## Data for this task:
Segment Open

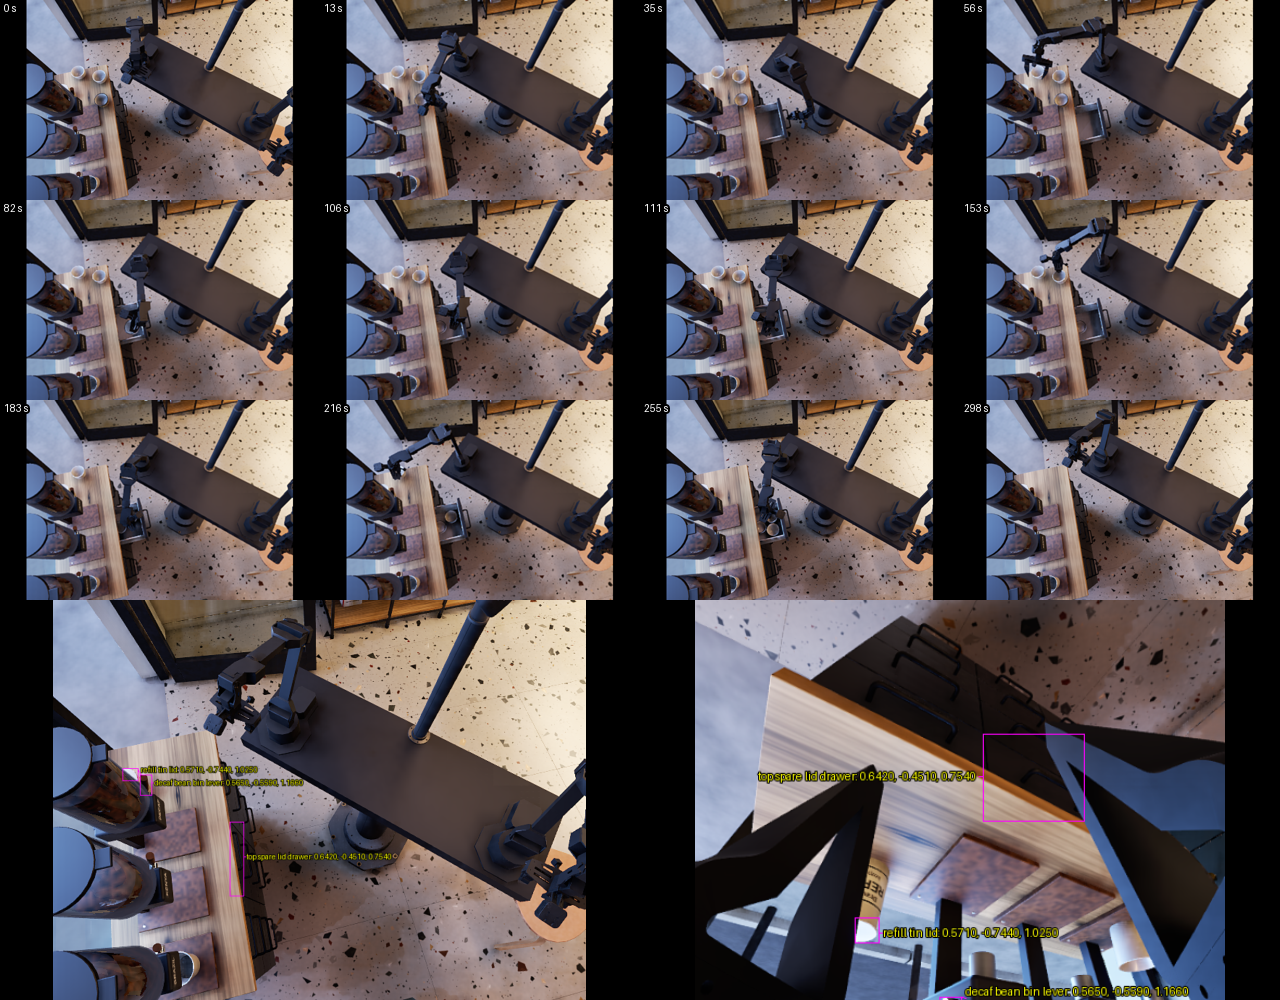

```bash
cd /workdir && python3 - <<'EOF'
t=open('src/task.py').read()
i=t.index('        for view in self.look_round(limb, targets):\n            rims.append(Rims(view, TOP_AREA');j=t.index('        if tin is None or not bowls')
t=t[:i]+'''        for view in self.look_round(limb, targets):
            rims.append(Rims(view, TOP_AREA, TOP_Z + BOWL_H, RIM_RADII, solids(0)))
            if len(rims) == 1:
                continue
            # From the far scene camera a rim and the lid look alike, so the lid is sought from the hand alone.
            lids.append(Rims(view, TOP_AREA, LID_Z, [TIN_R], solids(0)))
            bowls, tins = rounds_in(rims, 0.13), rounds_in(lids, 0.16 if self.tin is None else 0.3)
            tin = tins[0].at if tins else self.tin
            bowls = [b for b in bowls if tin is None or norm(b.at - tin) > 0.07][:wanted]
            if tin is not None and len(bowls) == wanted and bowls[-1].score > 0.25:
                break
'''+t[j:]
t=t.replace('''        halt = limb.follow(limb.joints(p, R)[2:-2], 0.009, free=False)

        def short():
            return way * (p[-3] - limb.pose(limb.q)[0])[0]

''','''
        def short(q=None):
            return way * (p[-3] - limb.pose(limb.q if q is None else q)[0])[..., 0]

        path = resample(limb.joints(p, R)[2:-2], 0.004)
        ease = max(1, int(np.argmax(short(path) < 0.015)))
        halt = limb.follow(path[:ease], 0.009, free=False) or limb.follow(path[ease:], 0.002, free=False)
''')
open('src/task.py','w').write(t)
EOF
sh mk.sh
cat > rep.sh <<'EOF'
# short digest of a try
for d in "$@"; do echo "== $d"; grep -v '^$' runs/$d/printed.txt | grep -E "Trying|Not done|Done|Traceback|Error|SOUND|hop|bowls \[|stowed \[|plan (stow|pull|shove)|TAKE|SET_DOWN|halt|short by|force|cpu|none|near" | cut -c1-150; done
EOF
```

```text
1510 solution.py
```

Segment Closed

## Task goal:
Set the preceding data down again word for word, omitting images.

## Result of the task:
```bash
cd /workdir && python3 - <<'EOF'
t=open('src/task.py').read()
i=t.index('        for view in self.look_round(limb, targets):\n            rims.append(Rims(view, TOP_AREA');j=t.index('        if tin is None or not bowls')
t=t[:i]+'''        for view in self.look_round(limb, targets):
            rims.append(Rims(view, TOP_AREA, TOP_Z + BOWL_H, RIM_RADII, solids(0)))
            if len(rims) == 1:
                continue
            # From the far scene camera a rim and the lid look alike, so the lid is sought from the hand alone.
            lids.append(Rims(view, TOP_AREA, LID_Z, [TIN_R], solids(0)))
            bowls, tins = rounds_in(rims, 0.13), rounds_in(lids, 0.16 if self.tin is None else 0.3)
            tin = tins[0].at if tins else self.tin
            bowls = [b for b in bowls if tin is None or norm(b.at - tin) > 0.07][:wanted]
            if tin is not None and len(bowls) == wanted and bowls[-1].score > 0.25:
                break
'''+t[j:]
t=t.replace('''        halt = limb.follow(limb.joints(p, R)[2:-2], 0.009, free=False)

        def short():
            return way * (p[-3] - limb.pose(limb.q)[0])[0]

''','''
        def short(q=None):
            return way * (p[-3] - limb.pose(limb.q if q is None else q)[0])[..., 0]

        path = resample(limb.joints(p, R)[2:-2], 0.004)
        ease = max(1, int(np.argmax(short(path) < 0.015)))
        halt = limb.follow(path[:ease], 0.009, free=False) or limb.follow(path[ease:], 0.002, free=False)
''')
open('src/task.py','w').write(t)
EOF
sh mk.sh
cat > rep.sh <<'EOF'
# short digest of a try
for d in "$@"; do echo "== $d"; grep -v '^$' runs/$d/printed.txt | grep -E "Trying|Not done|Done|Traceback|Error|SOUND|hop|bowls \[|stowed \[|plan (stow|pull|shove)|TAKE|SET_DOWN|halt|short by|force|cpu|none|near" | cut -c1-150; done
EOF
```

```text
1510 solution.py
```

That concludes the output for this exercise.